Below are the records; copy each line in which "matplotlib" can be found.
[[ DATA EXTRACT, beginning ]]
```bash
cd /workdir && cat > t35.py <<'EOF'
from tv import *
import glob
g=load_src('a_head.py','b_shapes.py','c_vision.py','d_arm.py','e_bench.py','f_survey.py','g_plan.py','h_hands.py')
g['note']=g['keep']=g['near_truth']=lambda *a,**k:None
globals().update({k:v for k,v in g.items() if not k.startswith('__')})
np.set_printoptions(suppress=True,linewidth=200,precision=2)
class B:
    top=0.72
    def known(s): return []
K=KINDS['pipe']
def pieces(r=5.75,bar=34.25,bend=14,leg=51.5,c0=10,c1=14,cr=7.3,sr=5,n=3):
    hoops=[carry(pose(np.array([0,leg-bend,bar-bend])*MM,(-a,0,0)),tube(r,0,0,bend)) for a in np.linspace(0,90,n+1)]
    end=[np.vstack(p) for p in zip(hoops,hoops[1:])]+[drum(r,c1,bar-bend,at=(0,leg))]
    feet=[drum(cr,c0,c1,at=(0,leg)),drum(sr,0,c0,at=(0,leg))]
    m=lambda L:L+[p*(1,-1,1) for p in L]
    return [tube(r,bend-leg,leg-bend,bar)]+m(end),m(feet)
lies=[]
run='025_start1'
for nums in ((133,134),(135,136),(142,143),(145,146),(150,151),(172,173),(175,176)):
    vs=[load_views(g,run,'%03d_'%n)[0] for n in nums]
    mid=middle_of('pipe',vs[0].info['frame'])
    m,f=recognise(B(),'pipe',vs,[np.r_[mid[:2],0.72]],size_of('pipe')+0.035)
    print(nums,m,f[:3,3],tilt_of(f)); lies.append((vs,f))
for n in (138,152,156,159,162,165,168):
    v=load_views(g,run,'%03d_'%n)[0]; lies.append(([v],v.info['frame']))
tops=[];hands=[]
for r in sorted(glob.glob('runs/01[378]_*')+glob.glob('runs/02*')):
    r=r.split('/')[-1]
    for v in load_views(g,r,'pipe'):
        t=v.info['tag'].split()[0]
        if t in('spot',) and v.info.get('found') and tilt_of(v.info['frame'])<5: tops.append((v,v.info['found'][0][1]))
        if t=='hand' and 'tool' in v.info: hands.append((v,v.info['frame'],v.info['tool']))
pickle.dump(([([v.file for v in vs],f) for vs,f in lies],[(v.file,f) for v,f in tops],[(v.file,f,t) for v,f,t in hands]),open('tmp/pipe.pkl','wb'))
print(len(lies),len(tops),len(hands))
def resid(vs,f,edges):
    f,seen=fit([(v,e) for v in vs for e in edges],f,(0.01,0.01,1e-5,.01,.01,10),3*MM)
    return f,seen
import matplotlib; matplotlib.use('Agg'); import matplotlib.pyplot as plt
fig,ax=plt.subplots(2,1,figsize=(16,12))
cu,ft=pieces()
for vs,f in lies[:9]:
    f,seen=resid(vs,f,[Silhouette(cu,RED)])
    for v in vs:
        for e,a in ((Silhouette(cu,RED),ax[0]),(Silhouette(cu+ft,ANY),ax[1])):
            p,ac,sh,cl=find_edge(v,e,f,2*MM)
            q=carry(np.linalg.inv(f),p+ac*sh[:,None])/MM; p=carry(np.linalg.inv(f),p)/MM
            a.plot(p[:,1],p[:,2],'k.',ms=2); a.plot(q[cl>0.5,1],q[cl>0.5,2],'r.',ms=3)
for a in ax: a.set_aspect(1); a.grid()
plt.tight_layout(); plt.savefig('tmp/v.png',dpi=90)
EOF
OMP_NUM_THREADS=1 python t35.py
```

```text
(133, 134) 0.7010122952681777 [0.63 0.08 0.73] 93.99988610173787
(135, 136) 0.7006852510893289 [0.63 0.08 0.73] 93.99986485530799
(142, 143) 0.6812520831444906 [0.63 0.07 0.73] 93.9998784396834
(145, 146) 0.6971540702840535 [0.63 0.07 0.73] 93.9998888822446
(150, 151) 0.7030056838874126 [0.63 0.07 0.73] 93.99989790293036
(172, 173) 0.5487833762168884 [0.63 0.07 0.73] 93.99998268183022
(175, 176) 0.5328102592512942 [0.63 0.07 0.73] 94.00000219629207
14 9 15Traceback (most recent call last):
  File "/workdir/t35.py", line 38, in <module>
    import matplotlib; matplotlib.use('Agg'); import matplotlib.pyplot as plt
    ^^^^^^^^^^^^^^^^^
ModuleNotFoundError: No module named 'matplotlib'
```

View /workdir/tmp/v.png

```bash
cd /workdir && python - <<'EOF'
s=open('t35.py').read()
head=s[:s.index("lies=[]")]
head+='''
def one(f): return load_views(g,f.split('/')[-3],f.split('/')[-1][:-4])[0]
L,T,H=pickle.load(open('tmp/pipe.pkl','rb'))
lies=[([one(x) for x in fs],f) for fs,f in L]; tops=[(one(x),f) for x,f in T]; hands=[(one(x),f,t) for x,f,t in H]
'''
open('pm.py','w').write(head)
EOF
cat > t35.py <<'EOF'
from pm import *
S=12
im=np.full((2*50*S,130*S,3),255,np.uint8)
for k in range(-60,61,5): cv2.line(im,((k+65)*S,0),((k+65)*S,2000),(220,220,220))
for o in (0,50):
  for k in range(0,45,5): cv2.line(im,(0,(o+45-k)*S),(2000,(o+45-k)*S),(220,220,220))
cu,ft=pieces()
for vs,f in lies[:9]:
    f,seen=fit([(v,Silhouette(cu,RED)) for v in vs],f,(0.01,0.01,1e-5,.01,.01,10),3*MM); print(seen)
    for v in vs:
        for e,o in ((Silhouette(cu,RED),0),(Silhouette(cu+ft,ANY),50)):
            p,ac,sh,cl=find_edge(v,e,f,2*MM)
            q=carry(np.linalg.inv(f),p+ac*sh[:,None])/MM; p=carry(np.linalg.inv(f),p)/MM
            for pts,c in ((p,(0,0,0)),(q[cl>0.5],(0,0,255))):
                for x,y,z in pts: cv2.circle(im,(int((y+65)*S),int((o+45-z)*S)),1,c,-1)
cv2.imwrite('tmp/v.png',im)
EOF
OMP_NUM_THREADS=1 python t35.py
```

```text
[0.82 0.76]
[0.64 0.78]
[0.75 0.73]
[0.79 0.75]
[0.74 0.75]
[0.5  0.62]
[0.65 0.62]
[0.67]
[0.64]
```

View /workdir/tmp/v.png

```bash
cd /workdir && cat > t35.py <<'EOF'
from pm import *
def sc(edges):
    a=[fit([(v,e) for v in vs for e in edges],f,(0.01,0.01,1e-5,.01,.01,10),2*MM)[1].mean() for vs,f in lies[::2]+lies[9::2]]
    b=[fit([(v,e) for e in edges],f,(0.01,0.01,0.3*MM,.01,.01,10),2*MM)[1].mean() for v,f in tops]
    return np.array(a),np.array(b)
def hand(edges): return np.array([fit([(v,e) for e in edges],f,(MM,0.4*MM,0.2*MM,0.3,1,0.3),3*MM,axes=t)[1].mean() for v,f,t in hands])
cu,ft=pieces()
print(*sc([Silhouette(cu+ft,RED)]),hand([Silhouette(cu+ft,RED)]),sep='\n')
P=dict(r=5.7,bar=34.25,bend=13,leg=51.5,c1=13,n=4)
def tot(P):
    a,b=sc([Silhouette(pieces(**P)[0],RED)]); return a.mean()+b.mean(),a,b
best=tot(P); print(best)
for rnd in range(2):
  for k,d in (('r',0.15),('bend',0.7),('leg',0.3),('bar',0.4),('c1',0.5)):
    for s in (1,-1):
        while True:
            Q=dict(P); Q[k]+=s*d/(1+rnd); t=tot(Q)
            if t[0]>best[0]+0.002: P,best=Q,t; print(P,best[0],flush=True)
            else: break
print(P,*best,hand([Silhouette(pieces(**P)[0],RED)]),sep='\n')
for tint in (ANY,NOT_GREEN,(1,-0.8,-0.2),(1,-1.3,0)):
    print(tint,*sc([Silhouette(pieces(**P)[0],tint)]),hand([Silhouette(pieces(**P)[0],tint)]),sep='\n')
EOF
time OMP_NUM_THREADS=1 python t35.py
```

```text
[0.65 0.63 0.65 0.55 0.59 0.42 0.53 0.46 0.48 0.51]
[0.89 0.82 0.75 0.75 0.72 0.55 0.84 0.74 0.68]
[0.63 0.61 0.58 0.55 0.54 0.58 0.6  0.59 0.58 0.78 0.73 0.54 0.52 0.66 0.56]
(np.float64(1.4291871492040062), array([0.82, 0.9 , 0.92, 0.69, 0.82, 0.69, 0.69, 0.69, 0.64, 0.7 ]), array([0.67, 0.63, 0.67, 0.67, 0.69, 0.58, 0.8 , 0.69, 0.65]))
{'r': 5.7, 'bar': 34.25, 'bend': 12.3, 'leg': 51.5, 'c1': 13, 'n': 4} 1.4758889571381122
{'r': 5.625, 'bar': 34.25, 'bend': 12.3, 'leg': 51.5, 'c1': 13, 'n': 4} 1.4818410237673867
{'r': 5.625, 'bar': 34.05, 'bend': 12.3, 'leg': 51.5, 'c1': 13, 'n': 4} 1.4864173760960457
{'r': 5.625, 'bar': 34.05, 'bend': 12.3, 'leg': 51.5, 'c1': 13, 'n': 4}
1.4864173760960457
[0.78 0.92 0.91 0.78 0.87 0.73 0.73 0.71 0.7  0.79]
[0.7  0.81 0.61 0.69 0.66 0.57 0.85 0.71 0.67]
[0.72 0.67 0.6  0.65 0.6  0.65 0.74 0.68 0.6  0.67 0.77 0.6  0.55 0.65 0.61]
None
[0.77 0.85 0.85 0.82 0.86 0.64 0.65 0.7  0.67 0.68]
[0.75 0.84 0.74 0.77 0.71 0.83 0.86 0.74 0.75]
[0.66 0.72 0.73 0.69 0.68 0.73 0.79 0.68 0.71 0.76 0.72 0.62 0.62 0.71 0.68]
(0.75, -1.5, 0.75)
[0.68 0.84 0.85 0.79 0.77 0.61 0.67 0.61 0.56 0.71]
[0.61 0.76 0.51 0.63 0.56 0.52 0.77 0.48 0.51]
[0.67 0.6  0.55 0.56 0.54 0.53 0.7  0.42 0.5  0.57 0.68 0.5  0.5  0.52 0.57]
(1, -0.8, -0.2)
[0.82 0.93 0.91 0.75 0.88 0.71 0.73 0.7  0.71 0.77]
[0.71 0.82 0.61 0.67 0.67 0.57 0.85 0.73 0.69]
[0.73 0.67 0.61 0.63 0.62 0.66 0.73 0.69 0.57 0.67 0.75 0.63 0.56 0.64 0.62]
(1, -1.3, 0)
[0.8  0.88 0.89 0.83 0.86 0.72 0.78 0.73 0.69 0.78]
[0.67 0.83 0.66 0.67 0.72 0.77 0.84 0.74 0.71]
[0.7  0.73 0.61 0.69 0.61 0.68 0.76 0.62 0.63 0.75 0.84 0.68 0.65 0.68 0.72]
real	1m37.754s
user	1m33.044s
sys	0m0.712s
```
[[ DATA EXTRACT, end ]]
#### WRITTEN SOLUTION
import matplotlib; matplotlib.use('Agg'); import matplotlib.pyplot as plt
    import matplotlib; matplotlib.use('Agg'); import matplotlib.pyplot as plt
ModuleNotFoundError: No module named 'matplotlib'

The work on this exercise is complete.